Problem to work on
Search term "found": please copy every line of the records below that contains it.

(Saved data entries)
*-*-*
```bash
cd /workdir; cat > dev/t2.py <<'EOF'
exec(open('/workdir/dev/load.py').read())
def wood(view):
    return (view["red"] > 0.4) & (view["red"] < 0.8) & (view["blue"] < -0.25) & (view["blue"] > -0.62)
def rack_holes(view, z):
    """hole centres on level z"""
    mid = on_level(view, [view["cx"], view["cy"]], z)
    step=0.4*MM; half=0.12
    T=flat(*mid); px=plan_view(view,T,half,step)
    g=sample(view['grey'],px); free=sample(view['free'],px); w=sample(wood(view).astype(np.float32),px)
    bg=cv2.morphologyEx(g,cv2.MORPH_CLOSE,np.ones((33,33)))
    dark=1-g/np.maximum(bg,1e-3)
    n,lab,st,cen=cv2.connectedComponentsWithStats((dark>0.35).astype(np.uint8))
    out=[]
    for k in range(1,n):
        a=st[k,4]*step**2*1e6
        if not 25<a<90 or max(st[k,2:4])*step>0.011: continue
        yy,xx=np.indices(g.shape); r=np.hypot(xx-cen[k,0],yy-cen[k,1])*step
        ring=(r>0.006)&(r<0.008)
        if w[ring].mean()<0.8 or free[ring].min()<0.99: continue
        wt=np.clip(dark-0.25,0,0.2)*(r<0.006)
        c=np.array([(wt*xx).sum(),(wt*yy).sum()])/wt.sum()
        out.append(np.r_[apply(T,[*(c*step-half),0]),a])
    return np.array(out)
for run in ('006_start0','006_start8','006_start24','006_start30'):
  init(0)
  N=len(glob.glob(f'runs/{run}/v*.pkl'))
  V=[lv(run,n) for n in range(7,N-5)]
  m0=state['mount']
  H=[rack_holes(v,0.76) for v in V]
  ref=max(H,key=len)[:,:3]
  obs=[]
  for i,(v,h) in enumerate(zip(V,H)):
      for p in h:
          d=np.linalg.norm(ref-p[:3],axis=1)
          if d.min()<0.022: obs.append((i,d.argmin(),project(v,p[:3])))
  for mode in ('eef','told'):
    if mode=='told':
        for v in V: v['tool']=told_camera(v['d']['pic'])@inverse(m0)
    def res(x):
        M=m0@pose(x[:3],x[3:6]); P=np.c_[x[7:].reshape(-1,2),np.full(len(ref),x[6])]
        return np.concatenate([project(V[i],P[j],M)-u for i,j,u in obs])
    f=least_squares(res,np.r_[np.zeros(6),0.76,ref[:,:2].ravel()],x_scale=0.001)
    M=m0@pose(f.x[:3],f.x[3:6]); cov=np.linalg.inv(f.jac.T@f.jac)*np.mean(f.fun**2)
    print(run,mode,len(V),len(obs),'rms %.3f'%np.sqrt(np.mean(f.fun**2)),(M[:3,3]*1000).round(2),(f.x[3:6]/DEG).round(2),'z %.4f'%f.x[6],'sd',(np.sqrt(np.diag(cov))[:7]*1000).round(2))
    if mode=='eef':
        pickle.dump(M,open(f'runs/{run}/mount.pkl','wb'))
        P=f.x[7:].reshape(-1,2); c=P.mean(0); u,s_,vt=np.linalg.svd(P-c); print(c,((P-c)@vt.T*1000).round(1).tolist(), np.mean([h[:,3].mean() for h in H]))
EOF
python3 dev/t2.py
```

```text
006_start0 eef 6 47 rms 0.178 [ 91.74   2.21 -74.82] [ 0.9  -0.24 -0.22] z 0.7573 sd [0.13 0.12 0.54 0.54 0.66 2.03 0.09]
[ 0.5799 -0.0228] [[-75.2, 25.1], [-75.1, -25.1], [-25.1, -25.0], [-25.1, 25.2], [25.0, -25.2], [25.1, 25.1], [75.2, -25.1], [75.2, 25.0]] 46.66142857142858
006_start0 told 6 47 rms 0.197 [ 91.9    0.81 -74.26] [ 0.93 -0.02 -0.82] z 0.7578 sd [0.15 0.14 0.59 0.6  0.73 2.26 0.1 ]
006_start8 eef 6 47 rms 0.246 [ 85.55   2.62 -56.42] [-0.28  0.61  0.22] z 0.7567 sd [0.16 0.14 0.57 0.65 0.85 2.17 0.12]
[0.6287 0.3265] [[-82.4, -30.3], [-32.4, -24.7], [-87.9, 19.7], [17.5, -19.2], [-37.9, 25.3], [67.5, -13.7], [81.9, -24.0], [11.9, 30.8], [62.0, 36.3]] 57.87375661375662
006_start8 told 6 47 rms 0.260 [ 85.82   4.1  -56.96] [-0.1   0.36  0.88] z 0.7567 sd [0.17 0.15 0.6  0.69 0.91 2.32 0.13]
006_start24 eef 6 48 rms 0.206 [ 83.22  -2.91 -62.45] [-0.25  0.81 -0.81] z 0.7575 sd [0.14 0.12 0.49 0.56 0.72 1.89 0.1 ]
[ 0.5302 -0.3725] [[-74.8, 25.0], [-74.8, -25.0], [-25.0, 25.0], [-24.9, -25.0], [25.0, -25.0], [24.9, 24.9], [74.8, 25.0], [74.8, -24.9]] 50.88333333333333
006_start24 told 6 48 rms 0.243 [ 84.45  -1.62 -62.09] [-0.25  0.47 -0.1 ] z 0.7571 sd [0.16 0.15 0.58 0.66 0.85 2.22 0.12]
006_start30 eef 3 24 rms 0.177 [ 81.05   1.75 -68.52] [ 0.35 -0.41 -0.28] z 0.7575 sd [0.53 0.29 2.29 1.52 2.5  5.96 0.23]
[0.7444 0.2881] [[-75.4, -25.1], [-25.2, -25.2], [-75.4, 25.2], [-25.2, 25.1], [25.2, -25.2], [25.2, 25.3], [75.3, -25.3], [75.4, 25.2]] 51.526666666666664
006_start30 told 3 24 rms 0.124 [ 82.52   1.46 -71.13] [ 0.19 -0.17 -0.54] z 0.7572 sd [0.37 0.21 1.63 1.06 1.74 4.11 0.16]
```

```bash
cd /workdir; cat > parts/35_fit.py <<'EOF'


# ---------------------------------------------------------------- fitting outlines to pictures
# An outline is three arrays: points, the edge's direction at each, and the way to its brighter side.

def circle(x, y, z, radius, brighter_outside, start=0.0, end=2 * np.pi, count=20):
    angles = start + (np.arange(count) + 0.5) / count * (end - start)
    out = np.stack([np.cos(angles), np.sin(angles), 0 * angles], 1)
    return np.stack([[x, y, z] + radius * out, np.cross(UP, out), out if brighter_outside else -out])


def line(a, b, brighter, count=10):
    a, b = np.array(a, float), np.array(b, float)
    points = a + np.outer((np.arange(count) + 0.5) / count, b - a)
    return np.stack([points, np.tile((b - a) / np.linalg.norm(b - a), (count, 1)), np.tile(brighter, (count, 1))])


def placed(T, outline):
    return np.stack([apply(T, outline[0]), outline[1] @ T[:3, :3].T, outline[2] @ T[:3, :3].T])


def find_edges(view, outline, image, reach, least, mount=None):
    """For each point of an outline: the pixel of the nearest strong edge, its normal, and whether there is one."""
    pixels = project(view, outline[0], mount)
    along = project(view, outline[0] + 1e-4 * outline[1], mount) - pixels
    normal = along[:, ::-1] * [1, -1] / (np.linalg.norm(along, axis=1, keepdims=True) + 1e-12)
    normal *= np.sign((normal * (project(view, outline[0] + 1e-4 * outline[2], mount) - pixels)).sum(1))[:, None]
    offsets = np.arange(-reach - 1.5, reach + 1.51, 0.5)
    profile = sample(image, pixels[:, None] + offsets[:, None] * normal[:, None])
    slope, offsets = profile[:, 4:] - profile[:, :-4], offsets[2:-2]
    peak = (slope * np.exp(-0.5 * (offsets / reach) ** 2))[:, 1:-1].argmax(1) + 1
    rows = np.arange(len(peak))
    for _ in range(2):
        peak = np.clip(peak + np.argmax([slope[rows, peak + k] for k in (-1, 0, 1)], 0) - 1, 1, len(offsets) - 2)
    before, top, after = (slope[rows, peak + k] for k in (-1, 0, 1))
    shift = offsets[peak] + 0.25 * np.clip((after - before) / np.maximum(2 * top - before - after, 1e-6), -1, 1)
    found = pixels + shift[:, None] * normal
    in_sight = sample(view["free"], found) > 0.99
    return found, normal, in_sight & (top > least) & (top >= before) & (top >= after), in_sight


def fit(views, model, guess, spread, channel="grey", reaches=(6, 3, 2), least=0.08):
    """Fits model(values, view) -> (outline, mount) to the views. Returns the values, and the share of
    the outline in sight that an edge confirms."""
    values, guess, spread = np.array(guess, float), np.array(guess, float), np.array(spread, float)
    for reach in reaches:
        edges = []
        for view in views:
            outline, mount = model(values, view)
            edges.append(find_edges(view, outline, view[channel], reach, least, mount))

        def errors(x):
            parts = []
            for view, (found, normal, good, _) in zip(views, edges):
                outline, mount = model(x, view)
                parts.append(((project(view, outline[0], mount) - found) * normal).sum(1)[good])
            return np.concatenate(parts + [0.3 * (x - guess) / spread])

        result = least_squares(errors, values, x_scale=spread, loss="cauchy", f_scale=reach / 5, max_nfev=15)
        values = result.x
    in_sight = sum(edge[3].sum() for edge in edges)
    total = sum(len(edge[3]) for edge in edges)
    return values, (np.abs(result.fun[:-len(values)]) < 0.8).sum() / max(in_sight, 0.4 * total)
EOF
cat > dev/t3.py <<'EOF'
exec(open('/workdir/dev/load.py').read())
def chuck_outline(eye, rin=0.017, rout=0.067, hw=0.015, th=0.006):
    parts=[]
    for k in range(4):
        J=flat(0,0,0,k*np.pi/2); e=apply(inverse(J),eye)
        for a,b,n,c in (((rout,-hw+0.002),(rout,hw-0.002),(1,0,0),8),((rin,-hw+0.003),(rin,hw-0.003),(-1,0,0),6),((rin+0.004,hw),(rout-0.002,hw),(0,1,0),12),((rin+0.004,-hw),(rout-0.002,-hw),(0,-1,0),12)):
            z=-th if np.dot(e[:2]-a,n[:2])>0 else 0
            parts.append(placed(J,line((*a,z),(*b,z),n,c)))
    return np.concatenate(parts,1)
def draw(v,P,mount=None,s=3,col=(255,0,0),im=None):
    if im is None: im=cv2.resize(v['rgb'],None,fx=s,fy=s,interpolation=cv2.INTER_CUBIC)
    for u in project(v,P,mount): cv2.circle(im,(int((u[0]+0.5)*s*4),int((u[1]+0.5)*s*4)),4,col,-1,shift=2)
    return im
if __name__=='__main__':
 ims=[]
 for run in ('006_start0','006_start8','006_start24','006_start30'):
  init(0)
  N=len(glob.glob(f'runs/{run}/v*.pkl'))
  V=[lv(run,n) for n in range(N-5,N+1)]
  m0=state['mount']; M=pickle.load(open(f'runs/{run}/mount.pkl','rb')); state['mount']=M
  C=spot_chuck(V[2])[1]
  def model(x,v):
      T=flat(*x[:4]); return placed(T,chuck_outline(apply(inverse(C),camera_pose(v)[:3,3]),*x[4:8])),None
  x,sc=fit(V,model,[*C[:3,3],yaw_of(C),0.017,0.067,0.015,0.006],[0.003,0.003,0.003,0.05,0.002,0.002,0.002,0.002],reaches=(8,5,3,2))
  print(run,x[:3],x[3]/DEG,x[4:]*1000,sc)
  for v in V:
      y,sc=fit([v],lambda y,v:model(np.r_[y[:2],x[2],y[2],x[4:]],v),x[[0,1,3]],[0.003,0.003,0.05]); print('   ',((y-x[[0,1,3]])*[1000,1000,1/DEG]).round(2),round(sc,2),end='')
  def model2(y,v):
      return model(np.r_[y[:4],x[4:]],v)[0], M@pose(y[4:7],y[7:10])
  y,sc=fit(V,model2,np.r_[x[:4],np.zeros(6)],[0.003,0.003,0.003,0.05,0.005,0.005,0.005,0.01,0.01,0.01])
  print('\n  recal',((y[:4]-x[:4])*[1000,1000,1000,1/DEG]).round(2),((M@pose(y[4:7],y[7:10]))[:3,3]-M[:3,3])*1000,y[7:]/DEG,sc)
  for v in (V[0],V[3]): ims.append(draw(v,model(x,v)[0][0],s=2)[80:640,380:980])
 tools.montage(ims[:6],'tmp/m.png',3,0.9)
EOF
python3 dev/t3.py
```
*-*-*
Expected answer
    found = pixels + shift[:, None] * normal
    in_sight = sample(view["free"], found) > 0.99
    return found, normal, in_sight & (top > least) & (top >= before) & (top >= after), in_sight
            for view, (found, normal, good, _) in zip(views, edges):
                parts.append(((project(view, outline[0], mount) - found) * normal).sum(1)[good])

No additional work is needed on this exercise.